Now our data is saved, even when the user exits and reopens the app.

Internal Storage

SharedPreferences is a great option if you only need to store simple data and don’t care about the format of the file. But if you want more control over how your data is stored, then you can create a file inside your app’s internal storage, which is a directory that only your app can access.

To create and write to a file in your app’s internal storage directory, call the openFileOutput() function. Here’s an example:

String fileContent = "clickCount:" + clickCount;
String filename = "data.txt";

try {
  FileOutputStream outputStream = openFileOutput(filename, Context.MODE_PRIVATE);
  outputStream.write(fileContent.getBytes());
  outputStream.close();
} catch (IOException e) {
  e.printStackTrace();
}

This example stores the clickCount variable in a simple key-value pair in a .txt file, but it’s completey up to you what goes in your files. You could use JSON, or XML, or serialized data, or a custom format that you come up with.
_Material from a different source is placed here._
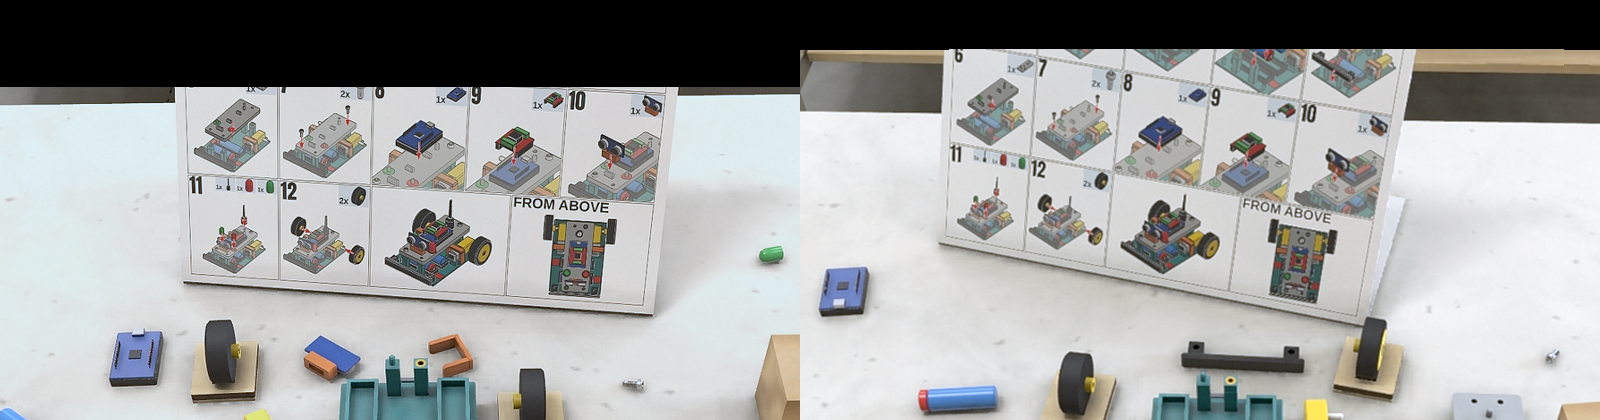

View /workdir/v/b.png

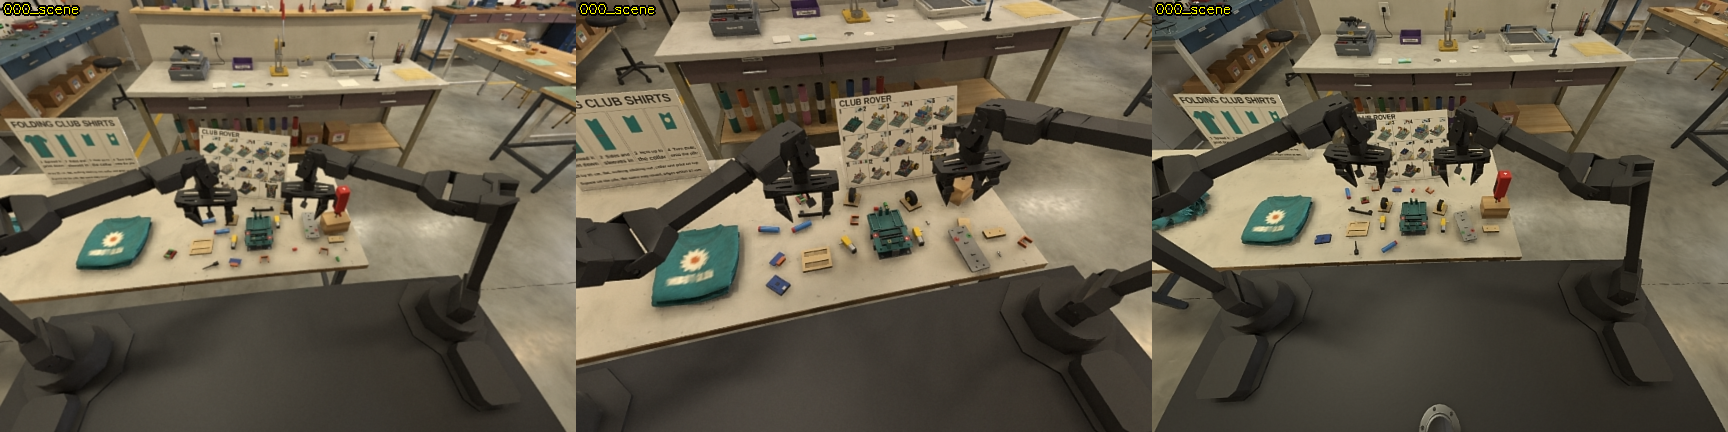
Now that we have a file in our internal storage, we can load it and read its data. One approach is to use the openFileInput() function to get a FileInputStream to a file, or we could use the getFilesDir() function to get the path to our internal storage. We can use this with the Scanner class to read the file line-by-line.

File file = new File(getFilesDir(), "data.txt");
if(file.exists()) {
  try {
    Scanner scanner = new Scanner(file);
    String line = scanner.nextLine();
    String clickCountString = line.split(":")[1];
    clickCount = Integer.parseInt(clickCountString);
  } catch (FileNotFoundException e) {
    e.printStackTrace();
  }
}

This code checks whether the file exists (it won’t exist the first time the program runs), and if so it uses a Scanner to read the contents of the file. Our file only includes a single line, but more advanced code might read multiple lines.

Putting it all together, it looks like this:

package io.happycoding.helloworldapp;

import android.app.Activity;
import android.content.Context;
import android.os.Bundle;
import android.view.View;
import android.widget.Button;
import android.widget.TextView;

import java.io.File;
import java.io.FileNotFoundException;
import java.io.FileOutputStream;
import java.io.IOException;
import java.util.Scanner;

public class MainActivity extends Activity {

    int clickCount = 0;

    @Override
    protected void onCreate(Bundle savedInstanceState) {
        super.onCreate(savedInstanceState);
        setContentView(R.layout.activity_main);

        File file = new File(getFilesDir(), "data.txt");
        if(file.exists()) {
            try {
                Scanner scanner = new Scanner(file);
                String line = scanner.nextLine();
                String clickCountString = line.split(":")[1];
                clickCount = Integer.parseInt(clickCountString);
            } catch (FileNotFoundException e) {
                e.printStackTrace();
            }
        }
        
        final TextView label = findViewById(R.id.label_id);
        label.setText("You clicked " + clickCount + " times.");

        final Button button = findViewById(R.id.button_id);
        button.setOnClickListener(new View.OnClickListener() {
            public void onClick(View v) {
                clickCount++;
                label.setText("You clicked " + clickCount + " times.");
            }
        });
    }

    @Override
    public void onStop() {
        super.onStop();
        String fileContent = "clickCount:" + clickCount;
        String filename = "data.txt";

        try {
            FileOutputStream outputStream = openFileOutput(filename, Context.MODE_PRIVATE);
            outputStream.write(fileContent.getBytes());
            outputStream.close();
        } catch (IOException e) {
            e.printStackTrace();
        }
    }
}

More advanced code might put the file reading and writing inside its own function or utility class.